Most patients with SJS type 1 will have bone abnormalities and chondrodystrophy that may be recognized at birth or noticed by age 2. Additional skeletal malformations may include myotonic myopathy, small skeletal muscles, joint contractures, hip dysplasia, kyphoscoliosis, and pectus carinatum. Infants may have normal or low birth weight, and growth rate will usually fall below normal range within the first and second year of life. Patients may also experience delayed motor development that usually improves after age 2. Mental development is typically normal. Patients usually experience abnormally short stature into adulthood (dwarfism).
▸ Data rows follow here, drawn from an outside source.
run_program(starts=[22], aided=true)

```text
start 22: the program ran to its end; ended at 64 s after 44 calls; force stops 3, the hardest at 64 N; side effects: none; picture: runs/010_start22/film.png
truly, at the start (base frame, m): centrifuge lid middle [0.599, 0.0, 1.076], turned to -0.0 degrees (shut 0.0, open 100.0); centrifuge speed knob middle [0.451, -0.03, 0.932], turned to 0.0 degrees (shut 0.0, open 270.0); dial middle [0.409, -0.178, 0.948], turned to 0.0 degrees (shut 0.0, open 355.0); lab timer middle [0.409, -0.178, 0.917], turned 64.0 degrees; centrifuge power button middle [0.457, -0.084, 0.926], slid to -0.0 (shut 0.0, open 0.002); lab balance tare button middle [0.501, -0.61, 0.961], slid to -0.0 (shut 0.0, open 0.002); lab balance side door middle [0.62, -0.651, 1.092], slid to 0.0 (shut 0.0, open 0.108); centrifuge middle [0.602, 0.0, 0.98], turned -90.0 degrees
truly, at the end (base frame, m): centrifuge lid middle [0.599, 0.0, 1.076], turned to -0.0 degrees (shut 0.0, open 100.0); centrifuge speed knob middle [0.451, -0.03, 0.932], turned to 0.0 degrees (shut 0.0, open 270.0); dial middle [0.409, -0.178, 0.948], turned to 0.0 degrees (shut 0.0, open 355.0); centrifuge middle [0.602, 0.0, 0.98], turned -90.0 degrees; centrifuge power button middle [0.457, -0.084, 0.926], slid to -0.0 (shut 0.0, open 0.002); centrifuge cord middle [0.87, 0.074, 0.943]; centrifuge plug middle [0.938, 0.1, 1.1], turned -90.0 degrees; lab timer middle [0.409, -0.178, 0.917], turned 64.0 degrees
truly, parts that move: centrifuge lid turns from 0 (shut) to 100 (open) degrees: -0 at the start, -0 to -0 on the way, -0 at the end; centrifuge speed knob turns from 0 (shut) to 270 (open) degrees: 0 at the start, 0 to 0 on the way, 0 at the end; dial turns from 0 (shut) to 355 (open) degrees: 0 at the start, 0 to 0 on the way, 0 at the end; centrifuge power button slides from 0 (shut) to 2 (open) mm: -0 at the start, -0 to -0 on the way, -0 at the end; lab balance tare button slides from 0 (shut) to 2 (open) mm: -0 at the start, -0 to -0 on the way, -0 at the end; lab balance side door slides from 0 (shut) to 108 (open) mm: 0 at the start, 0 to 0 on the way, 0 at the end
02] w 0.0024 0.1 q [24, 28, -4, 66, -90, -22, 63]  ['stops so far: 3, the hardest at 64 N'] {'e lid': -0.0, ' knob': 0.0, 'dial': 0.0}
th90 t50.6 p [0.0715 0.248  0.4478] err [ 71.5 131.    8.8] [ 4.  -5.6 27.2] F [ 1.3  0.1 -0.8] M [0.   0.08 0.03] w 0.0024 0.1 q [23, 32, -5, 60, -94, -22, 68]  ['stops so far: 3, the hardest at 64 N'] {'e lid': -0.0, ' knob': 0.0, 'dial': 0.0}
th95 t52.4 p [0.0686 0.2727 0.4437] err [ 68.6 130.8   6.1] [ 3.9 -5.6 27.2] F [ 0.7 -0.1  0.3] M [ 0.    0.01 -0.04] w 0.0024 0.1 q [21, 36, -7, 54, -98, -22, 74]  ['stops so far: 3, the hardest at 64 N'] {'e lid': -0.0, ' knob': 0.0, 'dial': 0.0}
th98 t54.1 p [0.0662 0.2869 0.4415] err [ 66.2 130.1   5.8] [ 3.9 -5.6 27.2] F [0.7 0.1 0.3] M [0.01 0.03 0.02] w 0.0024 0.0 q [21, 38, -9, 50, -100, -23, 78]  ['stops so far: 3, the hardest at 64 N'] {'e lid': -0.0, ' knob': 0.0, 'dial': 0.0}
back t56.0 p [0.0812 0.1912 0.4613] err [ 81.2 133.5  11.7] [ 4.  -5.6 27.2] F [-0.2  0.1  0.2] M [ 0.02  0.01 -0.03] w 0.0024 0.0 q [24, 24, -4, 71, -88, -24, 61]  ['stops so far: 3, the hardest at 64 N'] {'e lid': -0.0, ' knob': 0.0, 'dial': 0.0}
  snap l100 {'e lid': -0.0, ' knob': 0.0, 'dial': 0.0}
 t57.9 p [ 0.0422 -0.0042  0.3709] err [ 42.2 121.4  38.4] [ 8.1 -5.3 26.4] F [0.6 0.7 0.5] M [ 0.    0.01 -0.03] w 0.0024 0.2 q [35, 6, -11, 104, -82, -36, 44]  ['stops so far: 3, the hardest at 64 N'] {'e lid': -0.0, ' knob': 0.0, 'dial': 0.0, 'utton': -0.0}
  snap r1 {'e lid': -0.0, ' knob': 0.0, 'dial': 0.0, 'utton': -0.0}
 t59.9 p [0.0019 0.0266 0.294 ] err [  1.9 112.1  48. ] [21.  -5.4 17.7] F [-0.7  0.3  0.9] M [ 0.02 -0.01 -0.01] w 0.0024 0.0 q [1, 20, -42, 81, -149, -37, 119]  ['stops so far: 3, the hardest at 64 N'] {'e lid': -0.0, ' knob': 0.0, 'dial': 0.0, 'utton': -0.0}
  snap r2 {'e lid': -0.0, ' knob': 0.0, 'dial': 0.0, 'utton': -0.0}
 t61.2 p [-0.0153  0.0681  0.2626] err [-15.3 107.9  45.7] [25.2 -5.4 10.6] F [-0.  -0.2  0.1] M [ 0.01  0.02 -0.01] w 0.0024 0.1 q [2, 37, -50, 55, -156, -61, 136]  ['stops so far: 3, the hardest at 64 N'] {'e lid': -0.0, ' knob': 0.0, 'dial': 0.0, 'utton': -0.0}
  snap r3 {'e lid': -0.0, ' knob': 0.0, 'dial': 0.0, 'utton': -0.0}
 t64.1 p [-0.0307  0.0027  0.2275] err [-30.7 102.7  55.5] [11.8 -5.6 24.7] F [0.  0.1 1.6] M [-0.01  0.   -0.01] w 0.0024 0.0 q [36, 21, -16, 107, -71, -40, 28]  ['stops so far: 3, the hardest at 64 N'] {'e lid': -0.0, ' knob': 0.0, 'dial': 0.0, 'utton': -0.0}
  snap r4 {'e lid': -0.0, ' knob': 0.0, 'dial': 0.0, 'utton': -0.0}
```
SJS type 2 patients are distinguished by unique facial abnormalities, muscle weakness, skeletal abnormalities, bowing of the limbs, and short stature. Joint contractures at birth may also occur. In severe cases, infants may have hyperthermia and trouble feeding, swallowing, and breathing, which may lead to life-threatening complications.

Treatment should be individualized to each patient and their specific symptoms and may require a multidisciplinary approach. Therapy is supportive and symptomatic. Early intervention is essential. Genetic counseling may be beneficial for affected patients and family.